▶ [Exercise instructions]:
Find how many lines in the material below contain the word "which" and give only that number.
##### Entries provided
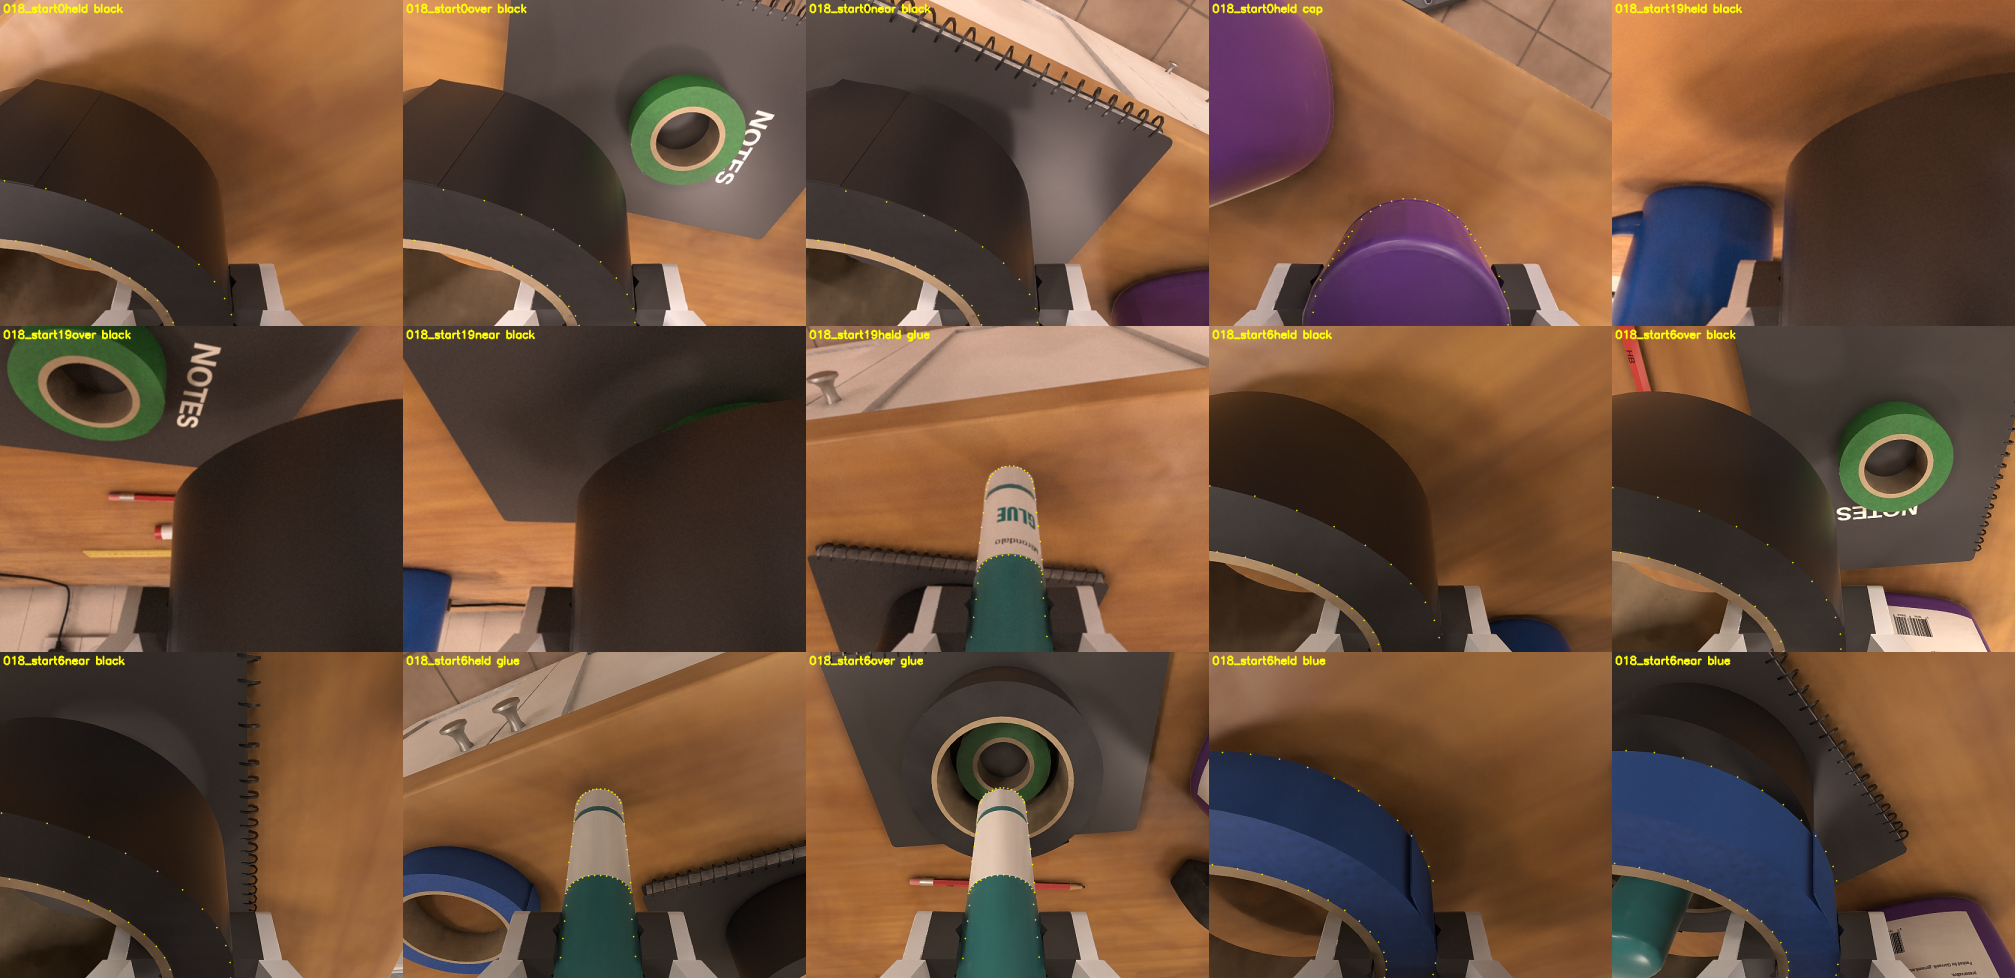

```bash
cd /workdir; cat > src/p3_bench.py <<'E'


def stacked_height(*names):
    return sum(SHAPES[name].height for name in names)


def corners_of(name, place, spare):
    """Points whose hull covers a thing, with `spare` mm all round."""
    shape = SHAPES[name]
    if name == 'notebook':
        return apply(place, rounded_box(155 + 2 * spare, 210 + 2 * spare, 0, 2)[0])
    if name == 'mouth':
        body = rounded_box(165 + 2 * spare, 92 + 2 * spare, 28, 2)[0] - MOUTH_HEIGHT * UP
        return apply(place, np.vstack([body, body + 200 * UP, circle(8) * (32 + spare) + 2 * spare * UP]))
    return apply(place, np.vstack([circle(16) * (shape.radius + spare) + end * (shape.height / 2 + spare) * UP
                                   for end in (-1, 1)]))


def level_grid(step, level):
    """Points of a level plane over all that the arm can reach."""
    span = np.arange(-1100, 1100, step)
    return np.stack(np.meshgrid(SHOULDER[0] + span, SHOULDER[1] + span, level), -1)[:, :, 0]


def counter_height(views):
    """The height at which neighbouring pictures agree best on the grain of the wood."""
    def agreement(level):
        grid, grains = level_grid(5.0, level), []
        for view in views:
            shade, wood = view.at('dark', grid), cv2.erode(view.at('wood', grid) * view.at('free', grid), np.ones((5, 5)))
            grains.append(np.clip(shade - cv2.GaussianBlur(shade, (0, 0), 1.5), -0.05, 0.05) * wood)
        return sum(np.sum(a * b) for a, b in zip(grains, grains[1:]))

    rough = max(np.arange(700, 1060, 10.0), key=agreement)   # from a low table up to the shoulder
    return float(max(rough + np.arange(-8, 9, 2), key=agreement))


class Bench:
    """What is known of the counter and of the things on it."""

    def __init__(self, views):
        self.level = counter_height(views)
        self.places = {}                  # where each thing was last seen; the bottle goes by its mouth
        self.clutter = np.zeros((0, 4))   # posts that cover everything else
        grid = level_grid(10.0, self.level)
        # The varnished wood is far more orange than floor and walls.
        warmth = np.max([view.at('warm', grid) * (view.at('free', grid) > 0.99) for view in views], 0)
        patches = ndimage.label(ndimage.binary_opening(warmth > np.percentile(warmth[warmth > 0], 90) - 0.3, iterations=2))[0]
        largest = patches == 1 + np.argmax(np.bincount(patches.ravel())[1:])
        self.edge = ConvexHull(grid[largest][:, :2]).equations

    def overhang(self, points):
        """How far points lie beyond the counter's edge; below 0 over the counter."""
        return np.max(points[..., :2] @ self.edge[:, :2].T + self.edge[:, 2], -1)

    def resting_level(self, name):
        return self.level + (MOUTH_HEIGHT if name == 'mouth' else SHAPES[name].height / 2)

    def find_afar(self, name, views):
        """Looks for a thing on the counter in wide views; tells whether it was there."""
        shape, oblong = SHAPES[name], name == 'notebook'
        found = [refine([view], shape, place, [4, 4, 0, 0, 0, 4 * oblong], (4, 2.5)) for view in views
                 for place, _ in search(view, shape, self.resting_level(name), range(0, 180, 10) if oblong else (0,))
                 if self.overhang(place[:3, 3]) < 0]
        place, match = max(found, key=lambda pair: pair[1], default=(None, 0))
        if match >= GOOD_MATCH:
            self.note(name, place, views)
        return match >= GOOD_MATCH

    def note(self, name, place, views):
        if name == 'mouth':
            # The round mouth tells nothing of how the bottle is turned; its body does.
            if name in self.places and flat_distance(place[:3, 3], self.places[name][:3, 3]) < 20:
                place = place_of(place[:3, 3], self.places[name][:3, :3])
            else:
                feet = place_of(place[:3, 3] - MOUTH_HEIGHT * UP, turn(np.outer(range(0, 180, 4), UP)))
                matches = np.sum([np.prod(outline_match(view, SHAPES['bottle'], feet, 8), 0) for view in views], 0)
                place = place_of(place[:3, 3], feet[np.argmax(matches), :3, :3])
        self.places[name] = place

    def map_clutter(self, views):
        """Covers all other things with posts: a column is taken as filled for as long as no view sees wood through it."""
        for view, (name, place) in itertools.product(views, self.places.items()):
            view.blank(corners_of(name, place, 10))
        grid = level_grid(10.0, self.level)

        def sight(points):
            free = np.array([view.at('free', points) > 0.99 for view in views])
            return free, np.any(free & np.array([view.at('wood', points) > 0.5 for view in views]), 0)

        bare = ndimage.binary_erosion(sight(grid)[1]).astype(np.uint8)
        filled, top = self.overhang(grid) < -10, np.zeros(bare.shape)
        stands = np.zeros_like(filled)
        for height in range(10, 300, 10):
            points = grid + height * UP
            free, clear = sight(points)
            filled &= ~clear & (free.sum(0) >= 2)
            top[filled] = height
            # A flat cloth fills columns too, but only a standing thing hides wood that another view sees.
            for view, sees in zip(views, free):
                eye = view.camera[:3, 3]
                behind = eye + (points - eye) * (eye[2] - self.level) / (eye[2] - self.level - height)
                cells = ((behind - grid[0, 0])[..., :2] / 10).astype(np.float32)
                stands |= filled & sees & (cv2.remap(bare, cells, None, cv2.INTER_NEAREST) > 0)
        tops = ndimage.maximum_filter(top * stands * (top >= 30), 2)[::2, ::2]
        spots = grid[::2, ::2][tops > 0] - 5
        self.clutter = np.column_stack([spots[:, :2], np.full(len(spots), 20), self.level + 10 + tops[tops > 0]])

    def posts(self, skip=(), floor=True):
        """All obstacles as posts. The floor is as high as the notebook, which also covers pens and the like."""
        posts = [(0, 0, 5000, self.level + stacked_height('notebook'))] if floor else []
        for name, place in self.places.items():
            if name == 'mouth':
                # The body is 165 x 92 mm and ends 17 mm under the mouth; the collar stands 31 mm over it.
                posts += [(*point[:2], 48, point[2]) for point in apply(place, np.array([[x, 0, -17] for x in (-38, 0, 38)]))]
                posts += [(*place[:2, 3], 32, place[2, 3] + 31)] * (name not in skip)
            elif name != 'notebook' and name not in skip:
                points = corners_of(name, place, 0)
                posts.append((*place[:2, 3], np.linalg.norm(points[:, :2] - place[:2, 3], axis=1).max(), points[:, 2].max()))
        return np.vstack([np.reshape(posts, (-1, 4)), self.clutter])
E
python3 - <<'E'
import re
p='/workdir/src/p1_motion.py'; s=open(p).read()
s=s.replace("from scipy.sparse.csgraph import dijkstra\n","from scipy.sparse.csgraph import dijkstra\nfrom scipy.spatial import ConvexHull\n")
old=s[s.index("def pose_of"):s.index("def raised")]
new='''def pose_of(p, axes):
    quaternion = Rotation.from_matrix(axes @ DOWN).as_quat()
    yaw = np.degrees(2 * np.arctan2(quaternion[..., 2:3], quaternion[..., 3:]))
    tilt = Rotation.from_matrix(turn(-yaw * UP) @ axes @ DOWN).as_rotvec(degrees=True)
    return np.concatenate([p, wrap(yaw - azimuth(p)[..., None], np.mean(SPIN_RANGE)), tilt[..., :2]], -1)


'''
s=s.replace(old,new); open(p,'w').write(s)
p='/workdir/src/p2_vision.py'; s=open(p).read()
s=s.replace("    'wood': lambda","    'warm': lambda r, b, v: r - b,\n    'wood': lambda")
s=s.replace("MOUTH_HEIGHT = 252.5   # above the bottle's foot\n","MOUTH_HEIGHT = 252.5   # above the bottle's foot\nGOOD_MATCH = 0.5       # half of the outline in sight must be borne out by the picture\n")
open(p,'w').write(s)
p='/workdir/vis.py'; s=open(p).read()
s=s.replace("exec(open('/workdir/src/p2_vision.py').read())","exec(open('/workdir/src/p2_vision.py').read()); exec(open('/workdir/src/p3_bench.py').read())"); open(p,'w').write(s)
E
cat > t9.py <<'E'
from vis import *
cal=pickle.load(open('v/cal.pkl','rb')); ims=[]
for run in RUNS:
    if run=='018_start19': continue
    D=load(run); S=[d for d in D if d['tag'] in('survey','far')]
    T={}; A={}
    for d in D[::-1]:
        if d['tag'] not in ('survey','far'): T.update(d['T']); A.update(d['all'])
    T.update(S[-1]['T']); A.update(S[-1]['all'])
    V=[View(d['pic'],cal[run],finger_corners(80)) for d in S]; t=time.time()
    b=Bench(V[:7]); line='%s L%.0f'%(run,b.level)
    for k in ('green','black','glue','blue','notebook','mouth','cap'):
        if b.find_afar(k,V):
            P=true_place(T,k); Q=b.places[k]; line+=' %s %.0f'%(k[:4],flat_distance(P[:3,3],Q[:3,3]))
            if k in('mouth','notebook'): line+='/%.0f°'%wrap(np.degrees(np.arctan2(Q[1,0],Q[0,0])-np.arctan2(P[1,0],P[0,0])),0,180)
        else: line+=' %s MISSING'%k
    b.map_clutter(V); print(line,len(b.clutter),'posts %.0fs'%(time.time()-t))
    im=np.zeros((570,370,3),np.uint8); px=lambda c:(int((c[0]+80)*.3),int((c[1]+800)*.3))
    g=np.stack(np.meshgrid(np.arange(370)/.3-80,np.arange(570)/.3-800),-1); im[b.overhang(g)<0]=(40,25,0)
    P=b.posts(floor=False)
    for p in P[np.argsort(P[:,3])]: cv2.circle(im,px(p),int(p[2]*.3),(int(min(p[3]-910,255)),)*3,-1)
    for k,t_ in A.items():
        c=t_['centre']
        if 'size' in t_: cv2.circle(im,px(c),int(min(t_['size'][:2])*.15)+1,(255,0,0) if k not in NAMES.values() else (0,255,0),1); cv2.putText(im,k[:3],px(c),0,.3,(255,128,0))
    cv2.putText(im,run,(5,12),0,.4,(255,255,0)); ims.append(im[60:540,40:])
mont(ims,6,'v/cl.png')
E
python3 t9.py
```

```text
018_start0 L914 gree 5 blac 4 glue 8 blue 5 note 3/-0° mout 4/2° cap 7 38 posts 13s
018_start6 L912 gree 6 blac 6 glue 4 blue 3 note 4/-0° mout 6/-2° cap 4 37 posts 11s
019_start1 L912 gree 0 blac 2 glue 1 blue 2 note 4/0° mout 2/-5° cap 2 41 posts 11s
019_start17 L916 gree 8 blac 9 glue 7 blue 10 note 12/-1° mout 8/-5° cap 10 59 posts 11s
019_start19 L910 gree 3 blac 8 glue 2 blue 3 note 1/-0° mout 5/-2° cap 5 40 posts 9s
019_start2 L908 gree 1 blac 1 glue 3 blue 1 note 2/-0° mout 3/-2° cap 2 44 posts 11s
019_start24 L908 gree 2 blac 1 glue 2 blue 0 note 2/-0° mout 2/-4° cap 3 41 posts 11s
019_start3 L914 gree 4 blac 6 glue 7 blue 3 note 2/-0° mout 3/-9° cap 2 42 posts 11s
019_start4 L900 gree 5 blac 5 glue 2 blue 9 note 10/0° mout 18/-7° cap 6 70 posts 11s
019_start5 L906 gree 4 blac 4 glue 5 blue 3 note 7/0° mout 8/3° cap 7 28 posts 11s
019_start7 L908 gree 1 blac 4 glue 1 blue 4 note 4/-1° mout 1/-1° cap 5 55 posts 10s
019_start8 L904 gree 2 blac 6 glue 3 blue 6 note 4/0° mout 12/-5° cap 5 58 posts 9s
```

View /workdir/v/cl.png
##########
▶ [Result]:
2